You Know, For Walking Around With
I had been carrying my camera with me nearly everywhere I went for maybe the last year or two. I stopped bringing it along recently, because it's falling apart. Various dials have begun to loosen up and spin too easily. The diopter is especially bad; if you so much as look at it sideways, it will need recalibrating. The lever for engaging the video system trips when it rubs against my hip now, which results in lots of footage of the world as seen from a camera bouncing around at waist height while I walk. Even the texturing on my main command dial is gone. I have no idea how that happened or even where it went. One day it was simply gone, without so much as a Dear John letter to say good-bye.
In Nikon's defense, I've been rough as heck on this camera, and it's still taking good pictures. That thing is a tank, but it's seen a lot of action. I can't afford to replace it with a comparable device right away, and this one still works mostly great, for now. What I really want is a D750 or maybe a D810. I haven't decided which yet, but I'll have plenty of time to think it over while I pay off a few credit cards. In the meantime, I've purchased myself a small walking-around camera. I'm calling it an early birthday present, as one does when a birthday looms too near and yet somehow too far.
It's a Panasonic Lumix DMC-LX100, circa 2014, which is a bit older for a digital camera, but it's almost universally well-regarded, and I could afford it (sort of) (now that the price has come down $300). I was especially interested in the manual controls. It has dials for shutter speed and EV units, an aperture ring, a programmable control ring (for zoom, manual focusing, and so forth), and even a switch for changing the aspect ratio. The LCD viewfinder takes some getting used to after having worked with pentaprism viewfinders for literally most of my life, but it's worth a try. The ability to compose a shot in black and white with clipping alerts overlaid on the image in real-time is fantastic. The camera is also light, relatively speaking. My standard D7000 walking-around kit weighs almost 4 pounds! The Lumix weighs 15 and 1/2 ounces. Those extra 3 pounds pack a punch, but carrying them everywhere you go every day becomes a grind.

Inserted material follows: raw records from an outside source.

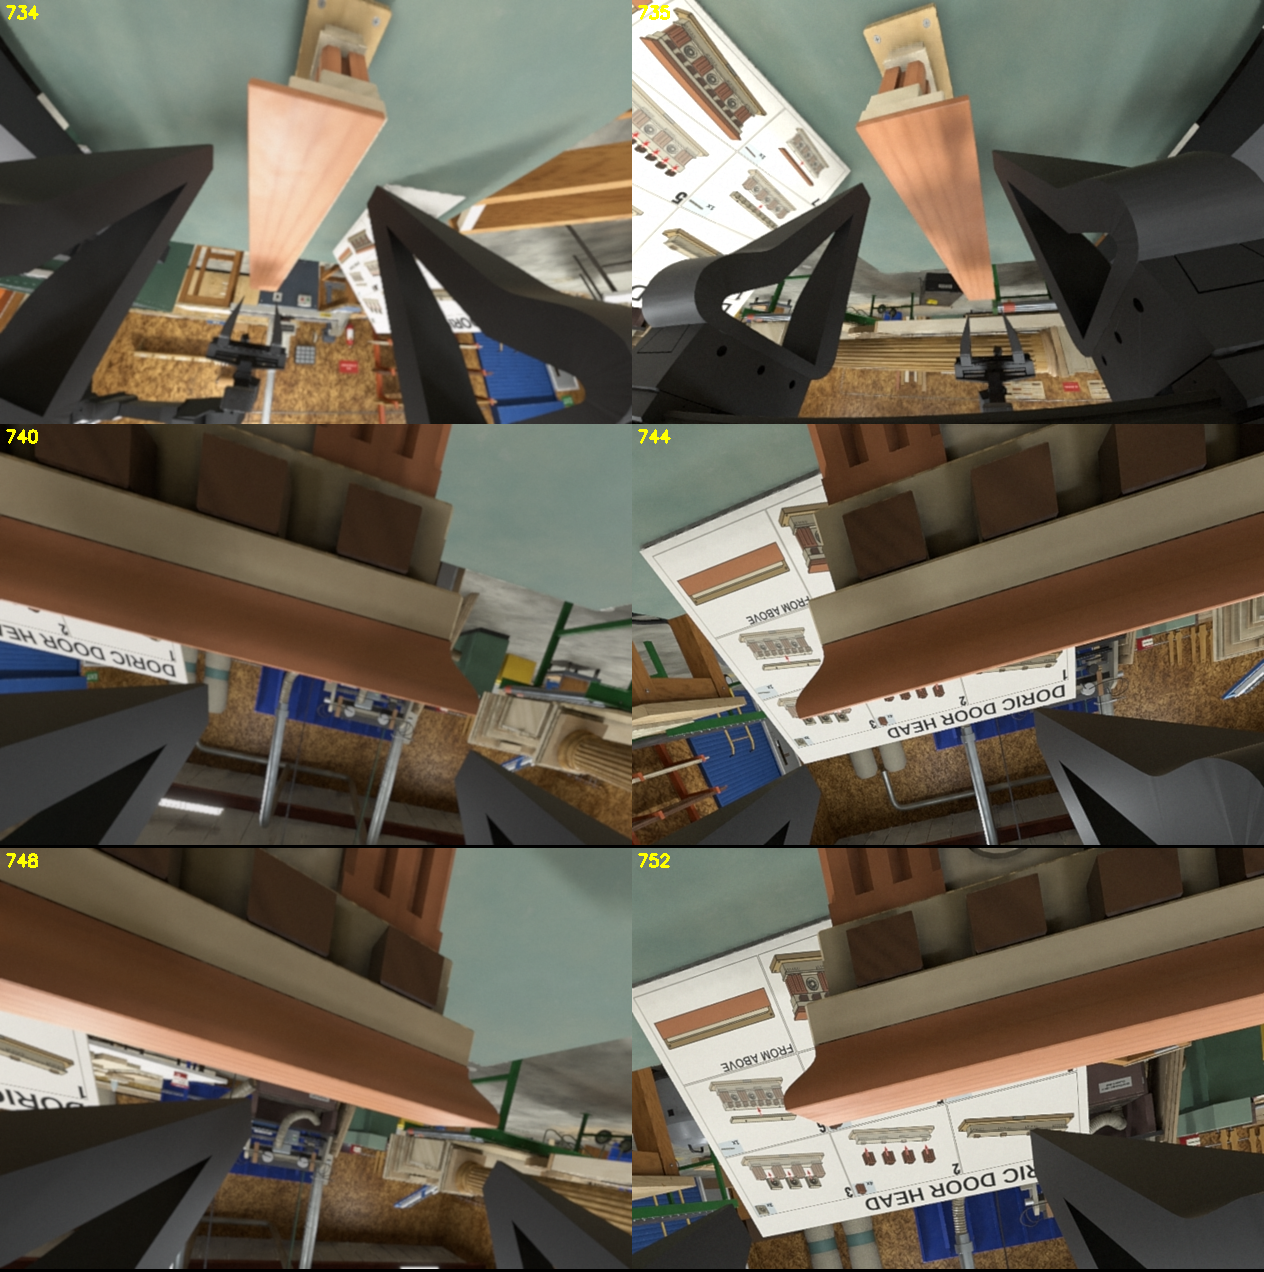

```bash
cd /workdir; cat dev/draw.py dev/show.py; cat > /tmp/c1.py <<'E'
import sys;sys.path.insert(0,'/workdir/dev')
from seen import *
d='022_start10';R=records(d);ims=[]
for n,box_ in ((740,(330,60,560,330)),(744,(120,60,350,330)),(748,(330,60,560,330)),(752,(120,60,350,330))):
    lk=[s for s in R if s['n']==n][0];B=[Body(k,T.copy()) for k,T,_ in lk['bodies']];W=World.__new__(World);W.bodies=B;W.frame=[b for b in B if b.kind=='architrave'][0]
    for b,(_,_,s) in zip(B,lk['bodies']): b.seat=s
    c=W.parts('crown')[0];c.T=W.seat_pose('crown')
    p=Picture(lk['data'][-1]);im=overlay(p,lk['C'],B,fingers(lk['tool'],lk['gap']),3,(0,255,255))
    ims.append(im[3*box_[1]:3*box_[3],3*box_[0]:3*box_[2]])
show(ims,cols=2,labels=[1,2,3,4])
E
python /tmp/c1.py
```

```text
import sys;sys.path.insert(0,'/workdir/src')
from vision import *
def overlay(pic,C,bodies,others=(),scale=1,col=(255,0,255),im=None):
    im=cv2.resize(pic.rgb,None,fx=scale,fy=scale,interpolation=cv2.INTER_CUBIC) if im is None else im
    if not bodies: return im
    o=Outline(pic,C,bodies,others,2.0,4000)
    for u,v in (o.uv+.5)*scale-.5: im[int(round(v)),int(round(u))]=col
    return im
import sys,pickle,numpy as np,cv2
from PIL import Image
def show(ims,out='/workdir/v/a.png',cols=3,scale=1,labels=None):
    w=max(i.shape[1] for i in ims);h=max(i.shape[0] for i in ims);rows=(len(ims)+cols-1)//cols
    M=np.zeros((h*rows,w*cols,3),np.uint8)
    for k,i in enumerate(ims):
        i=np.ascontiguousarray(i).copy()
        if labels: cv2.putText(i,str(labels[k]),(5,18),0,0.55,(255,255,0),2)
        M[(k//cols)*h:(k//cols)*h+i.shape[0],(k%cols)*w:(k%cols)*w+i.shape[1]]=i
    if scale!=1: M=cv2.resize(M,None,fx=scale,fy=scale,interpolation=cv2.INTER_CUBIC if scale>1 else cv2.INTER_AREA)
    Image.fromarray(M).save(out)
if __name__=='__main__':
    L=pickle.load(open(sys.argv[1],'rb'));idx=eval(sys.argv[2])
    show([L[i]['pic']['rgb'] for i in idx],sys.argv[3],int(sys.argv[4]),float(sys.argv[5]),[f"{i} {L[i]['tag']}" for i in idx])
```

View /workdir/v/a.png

I haven't had a chance to put this new DMC-LX100 through its paces yet, but after getting under the hood and customizing the settings, I'm optimistic. This shot was taken at ISO 2,500, and while it did have a fair amount of luminance noise, that seems to have cleaned up OK with minimal LightRoom fussing. Given a little luck—and maybe some effort—I'll soon be back to shooting every single day again.